The DEA subsequently sold the building for $1.25 million. The city is suing the federal government in an effort to recoup its loss.

Another motive, said Mill Valley attorney Brenda Grantland, might be to dissipate a defendant's resources in the event charges are filed later.

'If everything you've got is seized in a civil forfeiture, and they come along later with a prosecution, you have limited resources with which to mount an effective defense,' said Grantland, an expert on federal forfeiture law.

Federal prosecutors have refused to talk on the record about the Marino case.

But privately, they acknowledge Marino's high public profile made him tough for them to ignore.

'Whatever else may be said of Mr. Marino,' said one source, 'he was tugging on Superman's cape.'

Speaking not about the Marino matter but in general terms, U.S. Attorney McGregor Scott said 'federal law enforcement has attempted to find a balance in the conflict between state and federal law.'

'In instances where the law is clearly being violated,' Scott said, 'federal law enforcement is quite obviously left with no choice but to vigorously enforce the law.'

How vigorously may hinge on the judicial fate of two severely ill Northern California women.

The women, Angel Raich of Oakland and Diane Monson of Oroville, have sued to block federal interference with their pot supplies, contending the government lacks the power to regulate medical pot in cases where its cultivation and use do not involve interstate commerce.

Both women suffer from incurable ailments and use marijuana to alleviate their symptoms.

The 9th Circuit sided with the women last year, and the Supreme Court agreed to hear the government's appeal during the high court's session that starts next month.

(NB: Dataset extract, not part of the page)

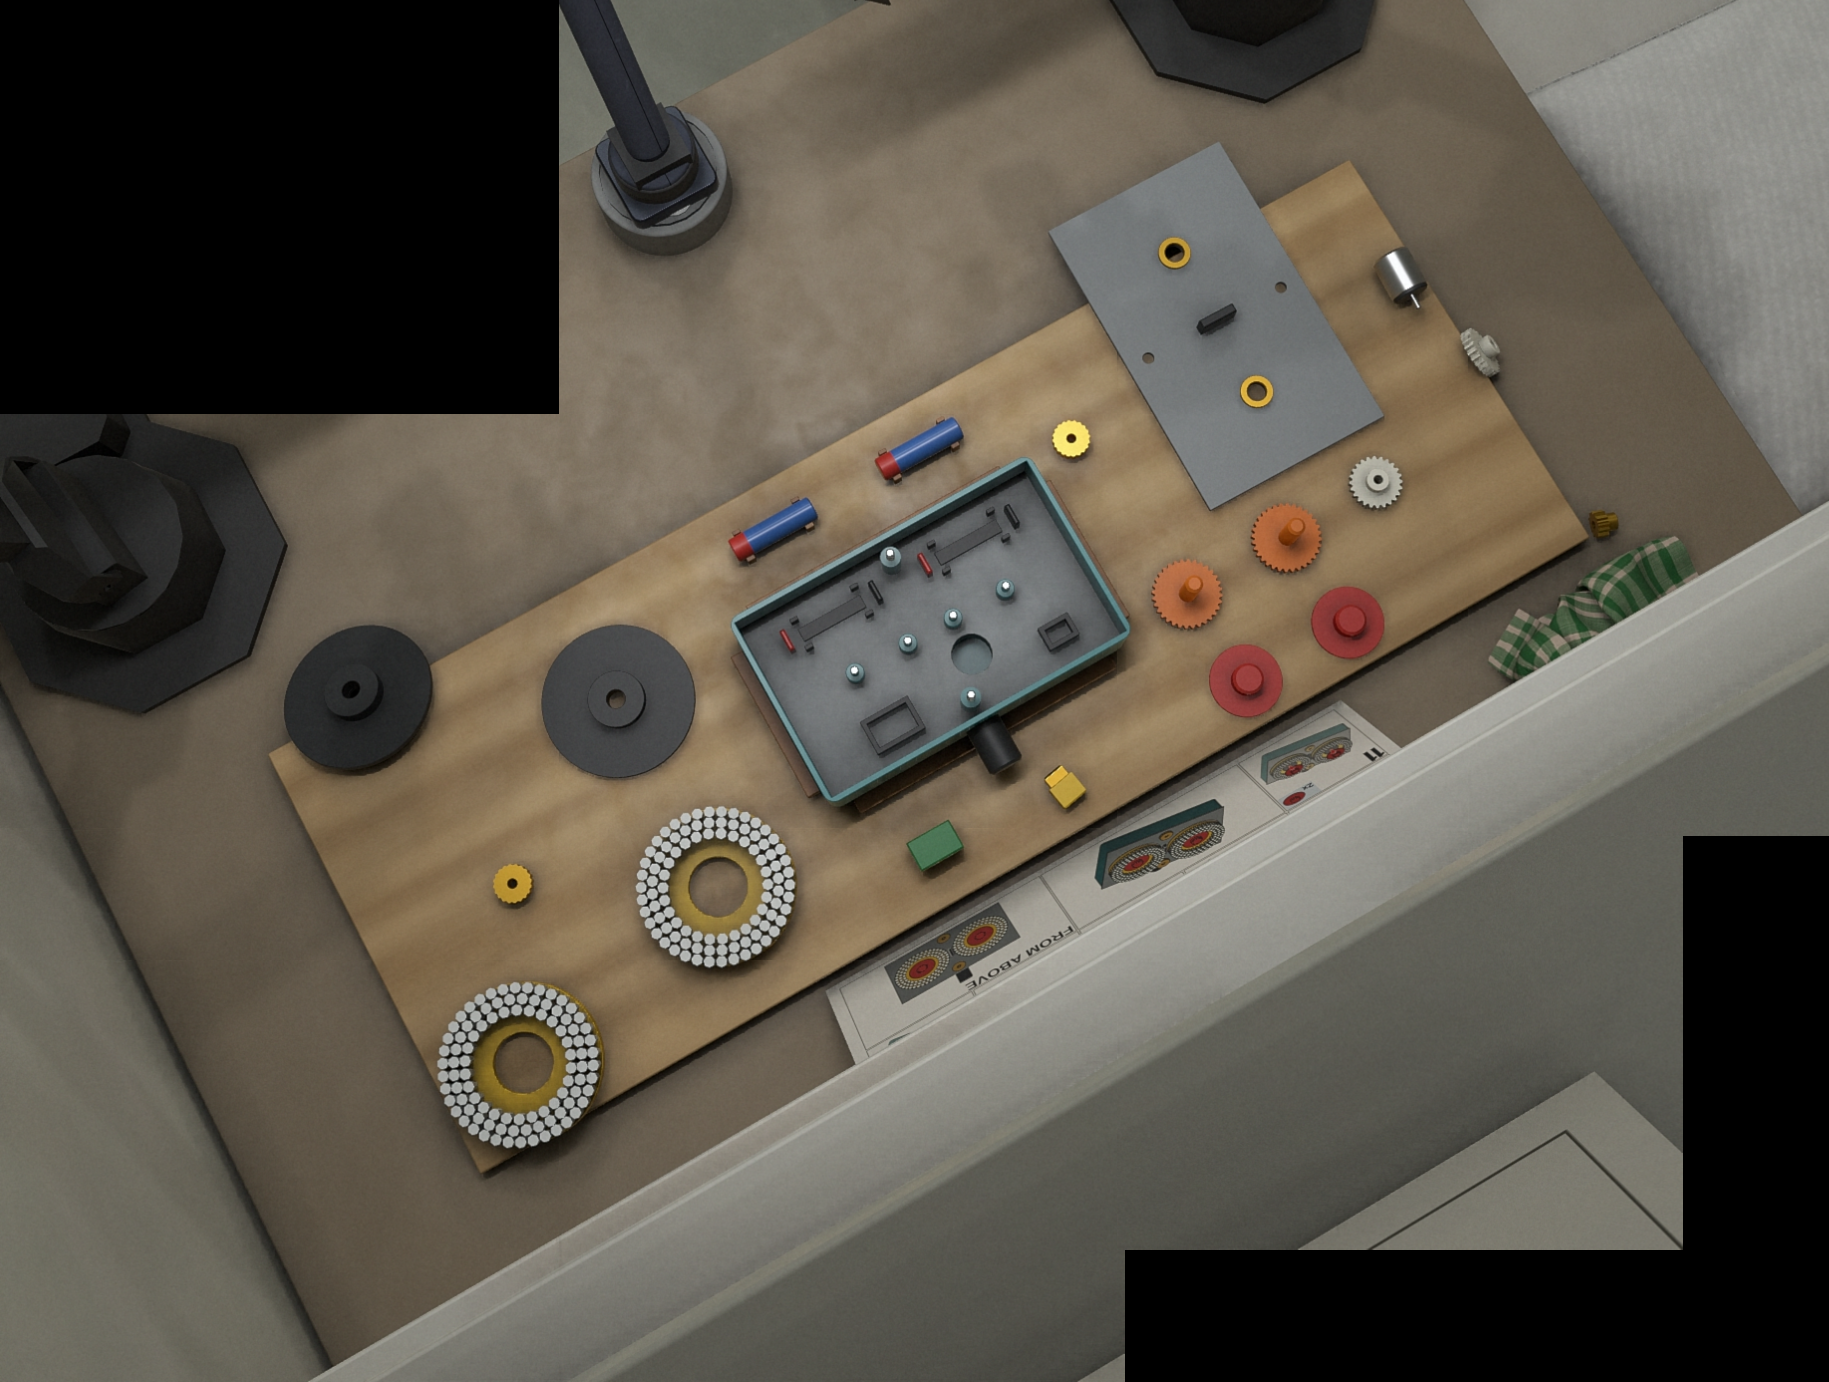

In the meantime, government sources said, federal prosecutors are treading softly in seeking criminal convictions in medical marijuana cases while 'waiting for Raich.'

In one such case, an El Dorado County doctor and her attorney husband who had recommended marijuana for sick people and dispensed the drug had their patient and client records seized in 2001 by the DEA.

In the three years since, Dr. Mollie Fry and Dale Schafer have not been charged, nor have their assets been seized, other than the records.

But Supreme Court decisions sometime raise more questions than they answer, and it is unclear in the Raich case whether the justices will touch on those who formally dispense medical marijuana, or narrow a decision to those who use it.

All of which gives Richard Marino cause for concern.

'I did this to provide a safe place for people to get medical marijuana,' he said. 'I'm sick about this whole thing.